Title page for ETD etd-04122010-115858

Type of Document Dissertation
Author Gervich, Curt Dawe
Author's Email Address cgervich@vt.edu
URN etd-04122010-115858
Title Exploring the Dynamics of Decision-Making in an Organic Farming Cooperative Amidst Competing Frames of Sustainability
Degree PhD
Department Environmental Design and Planning
Advisory Committee
Advisor Name Title
Stephenson, Max O. Jr. Committee Co-Chair
Stern, Marc J. Committee Co-Chair
Bailey, Carol A. Committee Member
Dudley, Larkin S. Committee Member
  • environmental justice
  • sustainability
  • organic farming
  • frames
  • decision making
Date of Defense 2010-04-01
Availability unrestricted
Sustainable development assistance organizations (SDAOs) are designed to help interested producers conduct market research, identify clients and more effectively manage the process of moving products to market. Producers of sustainable products are often small business owners and grassroots entrepreneurs that produce and sell natural resource-based goods and services. The broad research question this dissertation explored was whether the decision-making processes employed by producers, staff and board members in an SDAO hold implications for their collective achievement of sustainability. Data collection focused on understanding the various frames through which producers, staff and board members approach their work with, and decision making within, the SDAO as well as how they conceptualize sustainability. This research employed semi-structured, in-depth interviews with growers, staff members and board members involved in one SDAO. The analysis found that producers, staff and board members held a number of competing frames regarding the purposes and objectives of the SDAO as well as concerning the meaning of sustainability. Frames influence the ways that each stakeholder group perceived and participated in decision-making and lead to the institutionalization of tacitly supported decision-making practices. These routines, when viewed through an efficiency lens, lead to quick decision-making, avoided conflict and allowed the SDAO to make decisions with consistency and clarity. When viewed through an environmental justice lens, however, these practices proved exclusionary, favored some elements of sustainability rather than others, and supported some participants more than others.
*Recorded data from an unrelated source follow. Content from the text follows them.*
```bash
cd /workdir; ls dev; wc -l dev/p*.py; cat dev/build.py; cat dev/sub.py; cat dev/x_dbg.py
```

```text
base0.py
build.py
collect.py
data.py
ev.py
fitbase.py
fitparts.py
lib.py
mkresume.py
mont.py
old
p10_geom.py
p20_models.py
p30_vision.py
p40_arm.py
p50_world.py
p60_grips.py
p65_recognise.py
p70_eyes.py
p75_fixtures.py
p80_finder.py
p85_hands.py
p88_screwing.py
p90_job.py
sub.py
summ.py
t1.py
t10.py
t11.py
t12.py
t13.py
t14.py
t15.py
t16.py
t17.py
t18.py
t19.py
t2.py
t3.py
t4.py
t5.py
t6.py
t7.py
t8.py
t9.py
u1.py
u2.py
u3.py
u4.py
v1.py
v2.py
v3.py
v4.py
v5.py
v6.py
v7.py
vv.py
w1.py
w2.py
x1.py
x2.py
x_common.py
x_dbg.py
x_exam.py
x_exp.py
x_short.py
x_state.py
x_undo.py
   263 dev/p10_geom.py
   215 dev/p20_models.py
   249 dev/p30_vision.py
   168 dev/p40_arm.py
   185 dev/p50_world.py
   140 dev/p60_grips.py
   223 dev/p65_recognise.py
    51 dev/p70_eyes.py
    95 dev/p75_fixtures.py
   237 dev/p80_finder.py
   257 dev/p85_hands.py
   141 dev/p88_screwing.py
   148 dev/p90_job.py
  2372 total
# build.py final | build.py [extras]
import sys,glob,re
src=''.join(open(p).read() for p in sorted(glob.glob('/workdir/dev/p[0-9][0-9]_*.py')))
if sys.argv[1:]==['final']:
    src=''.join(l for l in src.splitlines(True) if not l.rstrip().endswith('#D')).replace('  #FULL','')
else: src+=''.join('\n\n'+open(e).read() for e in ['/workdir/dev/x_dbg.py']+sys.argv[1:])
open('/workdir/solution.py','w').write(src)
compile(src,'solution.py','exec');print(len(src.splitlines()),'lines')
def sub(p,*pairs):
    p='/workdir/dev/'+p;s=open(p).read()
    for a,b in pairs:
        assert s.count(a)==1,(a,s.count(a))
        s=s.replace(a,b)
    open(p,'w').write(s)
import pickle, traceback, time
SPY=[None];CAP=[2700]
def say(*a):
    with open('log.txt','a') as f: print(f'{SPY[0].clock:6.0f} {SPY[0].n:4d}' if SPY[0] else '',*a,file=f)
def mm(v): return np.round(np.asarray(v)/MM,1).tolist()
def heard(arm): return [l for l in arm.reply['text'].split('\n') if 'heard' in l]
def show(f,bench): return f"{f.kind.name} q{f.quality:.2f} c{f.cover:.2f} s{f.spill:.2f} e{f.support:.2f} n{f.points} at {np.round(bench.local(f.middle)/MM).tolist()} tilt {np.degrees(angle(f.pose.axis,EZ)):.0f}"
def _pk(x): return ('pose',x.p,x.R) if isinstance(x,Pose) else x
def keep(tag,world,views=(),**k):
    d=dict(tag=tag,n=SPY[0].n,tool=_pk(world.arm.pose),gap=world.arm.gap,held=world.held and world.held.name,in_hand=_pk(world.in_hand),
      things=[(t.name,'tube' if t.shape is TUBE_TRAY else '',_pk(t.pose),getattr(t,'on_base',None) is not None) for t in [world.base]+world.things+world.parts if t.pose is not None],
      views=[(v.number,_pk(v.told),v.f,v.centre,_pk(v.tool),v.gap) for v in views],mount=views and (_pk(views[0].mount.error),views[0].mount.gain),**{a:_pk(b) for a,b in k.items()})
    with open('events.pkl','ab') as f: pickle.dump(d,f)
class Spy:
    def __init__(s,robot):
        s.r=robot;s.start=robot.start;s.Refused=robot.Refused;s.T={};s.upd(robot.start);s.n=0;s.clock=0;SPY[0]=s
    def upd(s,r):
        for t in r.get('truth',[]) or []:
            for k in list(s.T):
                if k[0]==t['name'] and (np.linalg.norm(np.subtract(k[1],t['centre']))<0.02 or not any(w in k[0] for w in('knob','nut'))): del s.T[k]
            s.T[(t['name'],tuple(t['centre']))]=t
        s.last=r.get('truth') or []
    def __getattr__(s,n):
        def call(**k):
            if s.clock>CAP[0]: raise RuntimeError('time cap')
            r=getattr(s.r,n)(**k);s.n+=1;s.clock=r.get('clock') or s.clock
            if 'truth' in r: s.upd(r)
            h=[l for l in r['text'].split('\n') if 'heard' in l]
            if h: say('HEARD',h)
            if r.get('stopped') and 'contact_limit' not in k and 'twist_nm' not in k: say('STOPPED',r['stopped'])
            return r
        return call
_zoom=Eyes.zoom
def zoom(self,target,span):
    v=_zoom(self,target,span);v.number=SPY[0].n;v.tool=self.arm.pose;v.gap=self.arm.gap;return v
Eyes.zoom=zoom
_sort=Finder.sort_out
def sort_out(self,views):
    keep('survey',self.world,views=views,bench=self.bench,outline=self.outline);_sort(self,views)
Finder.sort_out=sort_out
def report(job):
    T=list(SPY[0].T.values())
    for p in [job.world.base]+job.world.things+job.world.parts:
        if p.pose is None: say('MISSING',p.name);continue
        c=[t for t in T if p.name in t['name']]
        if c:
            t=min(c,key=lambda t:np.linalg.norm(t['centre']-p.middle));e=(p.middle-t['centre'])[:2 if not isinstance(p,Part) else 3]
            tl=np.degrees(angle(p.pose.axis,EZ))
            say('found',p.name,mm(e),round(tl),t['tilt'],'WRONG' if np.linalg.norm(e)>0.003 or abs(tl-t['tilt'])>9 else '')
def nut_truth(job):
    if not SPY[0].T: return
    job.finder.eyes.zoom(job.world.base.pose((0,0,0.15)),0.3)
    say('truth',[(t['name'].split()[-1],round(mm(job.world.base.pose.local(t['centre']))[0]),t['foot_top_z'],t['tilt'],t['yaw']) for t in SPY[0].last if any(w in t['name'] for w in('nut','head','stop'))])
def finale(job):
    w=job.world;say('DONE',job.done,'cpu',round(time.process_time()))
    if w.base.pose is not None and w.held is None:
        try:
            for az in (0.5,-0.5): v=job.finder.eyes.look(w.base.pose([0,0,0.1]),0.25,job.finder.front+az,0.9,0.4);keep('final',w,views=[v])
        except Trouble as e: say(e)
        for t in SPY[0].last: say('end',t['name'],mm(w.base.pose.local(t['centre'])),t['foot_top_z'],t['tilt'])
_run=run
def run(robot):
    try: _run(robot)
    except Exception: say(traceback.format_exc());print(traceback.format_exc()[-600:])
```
Taken together, the decision-making practices used by Blue Mountain Organic Vegetables limited the organization’s capacity to develop a learning culture, created divisions among stakeholders and did not empower stakeholders with commitment to, and responsibility for SDAO decision-making. Consequently, Blue Mountain Organic Vegetables now faces organizational challenges related to the development of commitment, trust and ultimately, resilience, within the organization. The analysis concludes these concerns are potentially critical as these elements are essential for achieving sustainability, as they are also central to the organization’s ability to respond to, and overcome, challenges.